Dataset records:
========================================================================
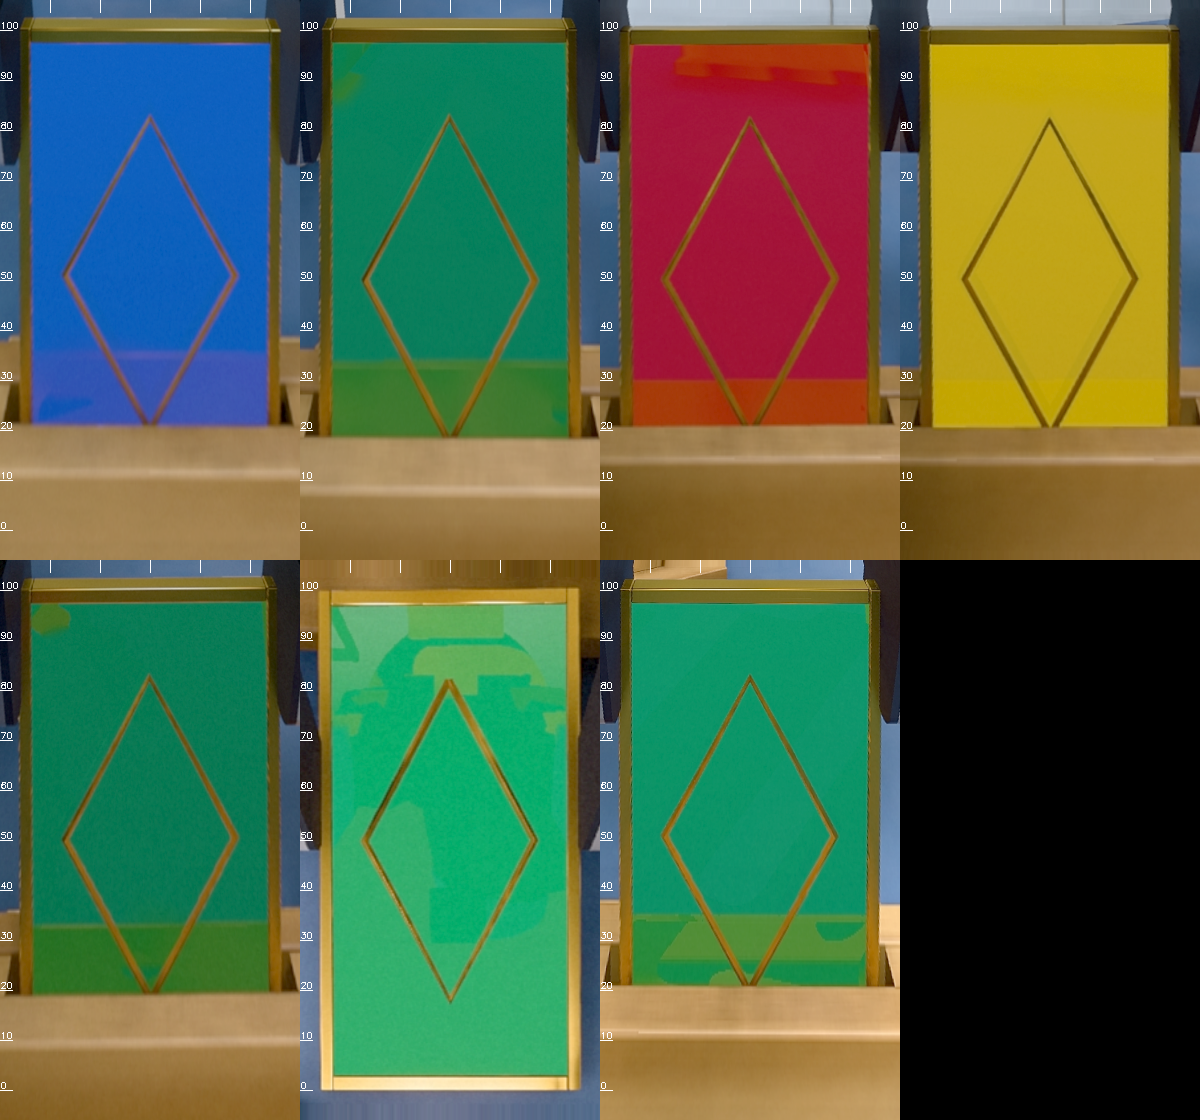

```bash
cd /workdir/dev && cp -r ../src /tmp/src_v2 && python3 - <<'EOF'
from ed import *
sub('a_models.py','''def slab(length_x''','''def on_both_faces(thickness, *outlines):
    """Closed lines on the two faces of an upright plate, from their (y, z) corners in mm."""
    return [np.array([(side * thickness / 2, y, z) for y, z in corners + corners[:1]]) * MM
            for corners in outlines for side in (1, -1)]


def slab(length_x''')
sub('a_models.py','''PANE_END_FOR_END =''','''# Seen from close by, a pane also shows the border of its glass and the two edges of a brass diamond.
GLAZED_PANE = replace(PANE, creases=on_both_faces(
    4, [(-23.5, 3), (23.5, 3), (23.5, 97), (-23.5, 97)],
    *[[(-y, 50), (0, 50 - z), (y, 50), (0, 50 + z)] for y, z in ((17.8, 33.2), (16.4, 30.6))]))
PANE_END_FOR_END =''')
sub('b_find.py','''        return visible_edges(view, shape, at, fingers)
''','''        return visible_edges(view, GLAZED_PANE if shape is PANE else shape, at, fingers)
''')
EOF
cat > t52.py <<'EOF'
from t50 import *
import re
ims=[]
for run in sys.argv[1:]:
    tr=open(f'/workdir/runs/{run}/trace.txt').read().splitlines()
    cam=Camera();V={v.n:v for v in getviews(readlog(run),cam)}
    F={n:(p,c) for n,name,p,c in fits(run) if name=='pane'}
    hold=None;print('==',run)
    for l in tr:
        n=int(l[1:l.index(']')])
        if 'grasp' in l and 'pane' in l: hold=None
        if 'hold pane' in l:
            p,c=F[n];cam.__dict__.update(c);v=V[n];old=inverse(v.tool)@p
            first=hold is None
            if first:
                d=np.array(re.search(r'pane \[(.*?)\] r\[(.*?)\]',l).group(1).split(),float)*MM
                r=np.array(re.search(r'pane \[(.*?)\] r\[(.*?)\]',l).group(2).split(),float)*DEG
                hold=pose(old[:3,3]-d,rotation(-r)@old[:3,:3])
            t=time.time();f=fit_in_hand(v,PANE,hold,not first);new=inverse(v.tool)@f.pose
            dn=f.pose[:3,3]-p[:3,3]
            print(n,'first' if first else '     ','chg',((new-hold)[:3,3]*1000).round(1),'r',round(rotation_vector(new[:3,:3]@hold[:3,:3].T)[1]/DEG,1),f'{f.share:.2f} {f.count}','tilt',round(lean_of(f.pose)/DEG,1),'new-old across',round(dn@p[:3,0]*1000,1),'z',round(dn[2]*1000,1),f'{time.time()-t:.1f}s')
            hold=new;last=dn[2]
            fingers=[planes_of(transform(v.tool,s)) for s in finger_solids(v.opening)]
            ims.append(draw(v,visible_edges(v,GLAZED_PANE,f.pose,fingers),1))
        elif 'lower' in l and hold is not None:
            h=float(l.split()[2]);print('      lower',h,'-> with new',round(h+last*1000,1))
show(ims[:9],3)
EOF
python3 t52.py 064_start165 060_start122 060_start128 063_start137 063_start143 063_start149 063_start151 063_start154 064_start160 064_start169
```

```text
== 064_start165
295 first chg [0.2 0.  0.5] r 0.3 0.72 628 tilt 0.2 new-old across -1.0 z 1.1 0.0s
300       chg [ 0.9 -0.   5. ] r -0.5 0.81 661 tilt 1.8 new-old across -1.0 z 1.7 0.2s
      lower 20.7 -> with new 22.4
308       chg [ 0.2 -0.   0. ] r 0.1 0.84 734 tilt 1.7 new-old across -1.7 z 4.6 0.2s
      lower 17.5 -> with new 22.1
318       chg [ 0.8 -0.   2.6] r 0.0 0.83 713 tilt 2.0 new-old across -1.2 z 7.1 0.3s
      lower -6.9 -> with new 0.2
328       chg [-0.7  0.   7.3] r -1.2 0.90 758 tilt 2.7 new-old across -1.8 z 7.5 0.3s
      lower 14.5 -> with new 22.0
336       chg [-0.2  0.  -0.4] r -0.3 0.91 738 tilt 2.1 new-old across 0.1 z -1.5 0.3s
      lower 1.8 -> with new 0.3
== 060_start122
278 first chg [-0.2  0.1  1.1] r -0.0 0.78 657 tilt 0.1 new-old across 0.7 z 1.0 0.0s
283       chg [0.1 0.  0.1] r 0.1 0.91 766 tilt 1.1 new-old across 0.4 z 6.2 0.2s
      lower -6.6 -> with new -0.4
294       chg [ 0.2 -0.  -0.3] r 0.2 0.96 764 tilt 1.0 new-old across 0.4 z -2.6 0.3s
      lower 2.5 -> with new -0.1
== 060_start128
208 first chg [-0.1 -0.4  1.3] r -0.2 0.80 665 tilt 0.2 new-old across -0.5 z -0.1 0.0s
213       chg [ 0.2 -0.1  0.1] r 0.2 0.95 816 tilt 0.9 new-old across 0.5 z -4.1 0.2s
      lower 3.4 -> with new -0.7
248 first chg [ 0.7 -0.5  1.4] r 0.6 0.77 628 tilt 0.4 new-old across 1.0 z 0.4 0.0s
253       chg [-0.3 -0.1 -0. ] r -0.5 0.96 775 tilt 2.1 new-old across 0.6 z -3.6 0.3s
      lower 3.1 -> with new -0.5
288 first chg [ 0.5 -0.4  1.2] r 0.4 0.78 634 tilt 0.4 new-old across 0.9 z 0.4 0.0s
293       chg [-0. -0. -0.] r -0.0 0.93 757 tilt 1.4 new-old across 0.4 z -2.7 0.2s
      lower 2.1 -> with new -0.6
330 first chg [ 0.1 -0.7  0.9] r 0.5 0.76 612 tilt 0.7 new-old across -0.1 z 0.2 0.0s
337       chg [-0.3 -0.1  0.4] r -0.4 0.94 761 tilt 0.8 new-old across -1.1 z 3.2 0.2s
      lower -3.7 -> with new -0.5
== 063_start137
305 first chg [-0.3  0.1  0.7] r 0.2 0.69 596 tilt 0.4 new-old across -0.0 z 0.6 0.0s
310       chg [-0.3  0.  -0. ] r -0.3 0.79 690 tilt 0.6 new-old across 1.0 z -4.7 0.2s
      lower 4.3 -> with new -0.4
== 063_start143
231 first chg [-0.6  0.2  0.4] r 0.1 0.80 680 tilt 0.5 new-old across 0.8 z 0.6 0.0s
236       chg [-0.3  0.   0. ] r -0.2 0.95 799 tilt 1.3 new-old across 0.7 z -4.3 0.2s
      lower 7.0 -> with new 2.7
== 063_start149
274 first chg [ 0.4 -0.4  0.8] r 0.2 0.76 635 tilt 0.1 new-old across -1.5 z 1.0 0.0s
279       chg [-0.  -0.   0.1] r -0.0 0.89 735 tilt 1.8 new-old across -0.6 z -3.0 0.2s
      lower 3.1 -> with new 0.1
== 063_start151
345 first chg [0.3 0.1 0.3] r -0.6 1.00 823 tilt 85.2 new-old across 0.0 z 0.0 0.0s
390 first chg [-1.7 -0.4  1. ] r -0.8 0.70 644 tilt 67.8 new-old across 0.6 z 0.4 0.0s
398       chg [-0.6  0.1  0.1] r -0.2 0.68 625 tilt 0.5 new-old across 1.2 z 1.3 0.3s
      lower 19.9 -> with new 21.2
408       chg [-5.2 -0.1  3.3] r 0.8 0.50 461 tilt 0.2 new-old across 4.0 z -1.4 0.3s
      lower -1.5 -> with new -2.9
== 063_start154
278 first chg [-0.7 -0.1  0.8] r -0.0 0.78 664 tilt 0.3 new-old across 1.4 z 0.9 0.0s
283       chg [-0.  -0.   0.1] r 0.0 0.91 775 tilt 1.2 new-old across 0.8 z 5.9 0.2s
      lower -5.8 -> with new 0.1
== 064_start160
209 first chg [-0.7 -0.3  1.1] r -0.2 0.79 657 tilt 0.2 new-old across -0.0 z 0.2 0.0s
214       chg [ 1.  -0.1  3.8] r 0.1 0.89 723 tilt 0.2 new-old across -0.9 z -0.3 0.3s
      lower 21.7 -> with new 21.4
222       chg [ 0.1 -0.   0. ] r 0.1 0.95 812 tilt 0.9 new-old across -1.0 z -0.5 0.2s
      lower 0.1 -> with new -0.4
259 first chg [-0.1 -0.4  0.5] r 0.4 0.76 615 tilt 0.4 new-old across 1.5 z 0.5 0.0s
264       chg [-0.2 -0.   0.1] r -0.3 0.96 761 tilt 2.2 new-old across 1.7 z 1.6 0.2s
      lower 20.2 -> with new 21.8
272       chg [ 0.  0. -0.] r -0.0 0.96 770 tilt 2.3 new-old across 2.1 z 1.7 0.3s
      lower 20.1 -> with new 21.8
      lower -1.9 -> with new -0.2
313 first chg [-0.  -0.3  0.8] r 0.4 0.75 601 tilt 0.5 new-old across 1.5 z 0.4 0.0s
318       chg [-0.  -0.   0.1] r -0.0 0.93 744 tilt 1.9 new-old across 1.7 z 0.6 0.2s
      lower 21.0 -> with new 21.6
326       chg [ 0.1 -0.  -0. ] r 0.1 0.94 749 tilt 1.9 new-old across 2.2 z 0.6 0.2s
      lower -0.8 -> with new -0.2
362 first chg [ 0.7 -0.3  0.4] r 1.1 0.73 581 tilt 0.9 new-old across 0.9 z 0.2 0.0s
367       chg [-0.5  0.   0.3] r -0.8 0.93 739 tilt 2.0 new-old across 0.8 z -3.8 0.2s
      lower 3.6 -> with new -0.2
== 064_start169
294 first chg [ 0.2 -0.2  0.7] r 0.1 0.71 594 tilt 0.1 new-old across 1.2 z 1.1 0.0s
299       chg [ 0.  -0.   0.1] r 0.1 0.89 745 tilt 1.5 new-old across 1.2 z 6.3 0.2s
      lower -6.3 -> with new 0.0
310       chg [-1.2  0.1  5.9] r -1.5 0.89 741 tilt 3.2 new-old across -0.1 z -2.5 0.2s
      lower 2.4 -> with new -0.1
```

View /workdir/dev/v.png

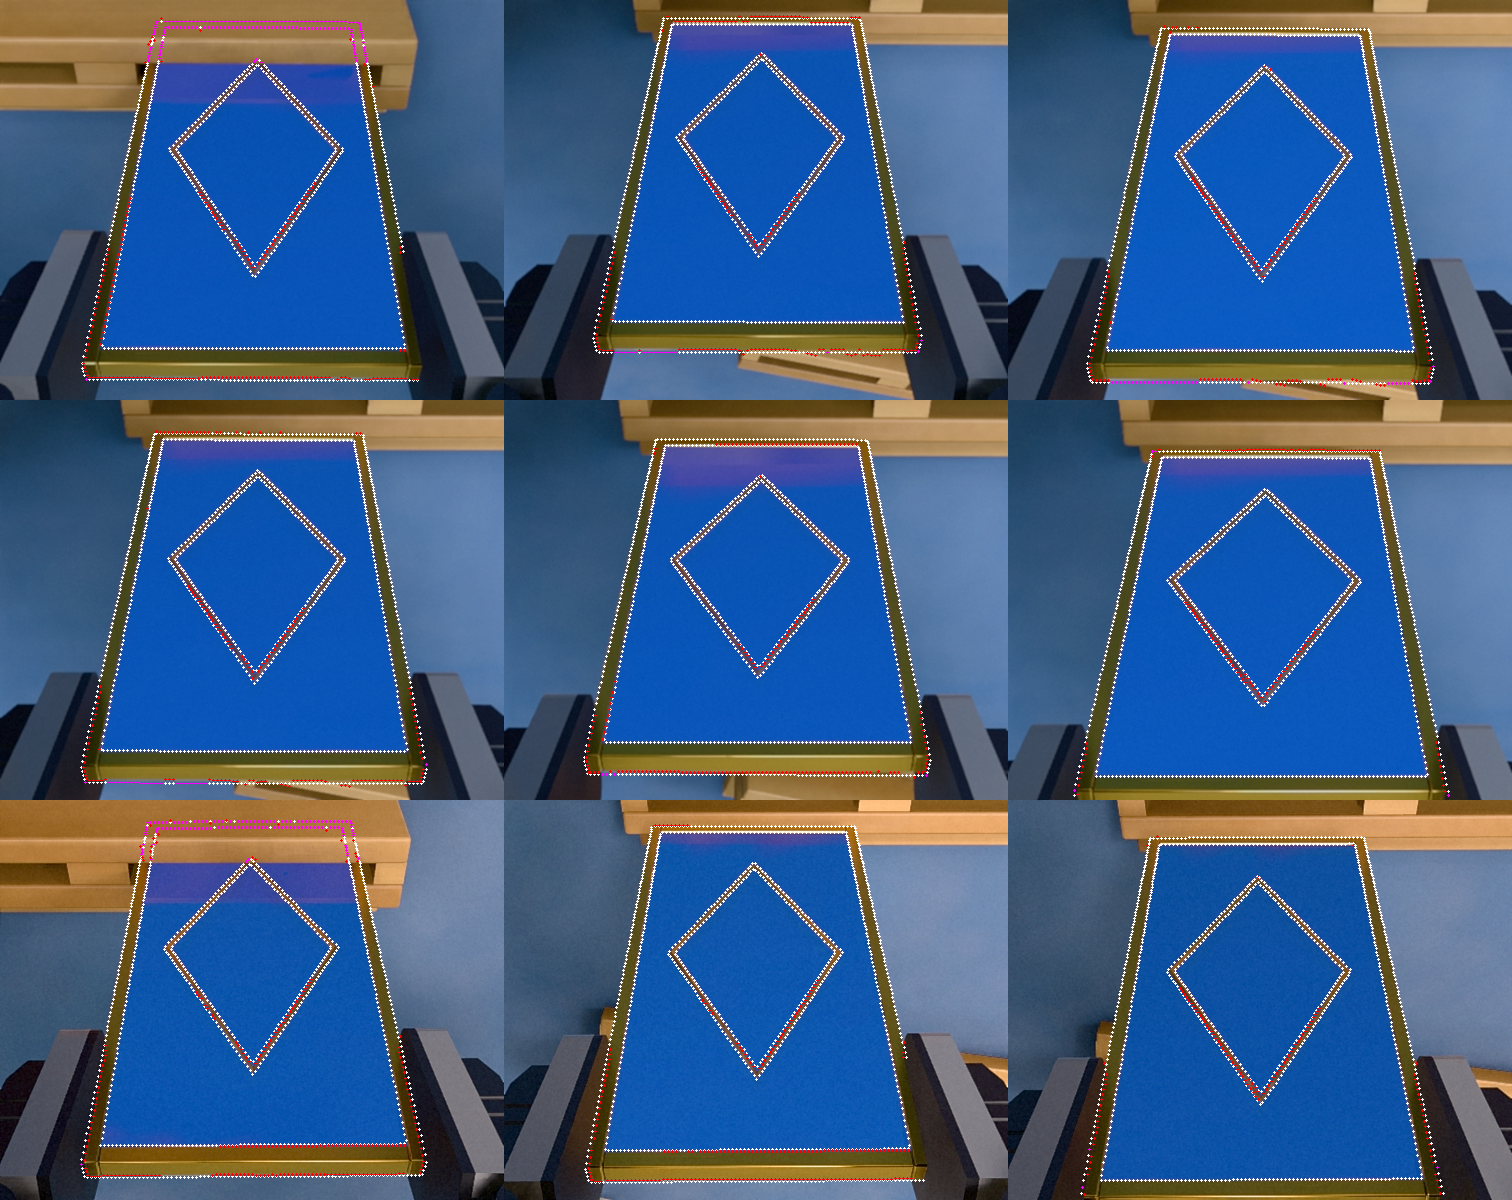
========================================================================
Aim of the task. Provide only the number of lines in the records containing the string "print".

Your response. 3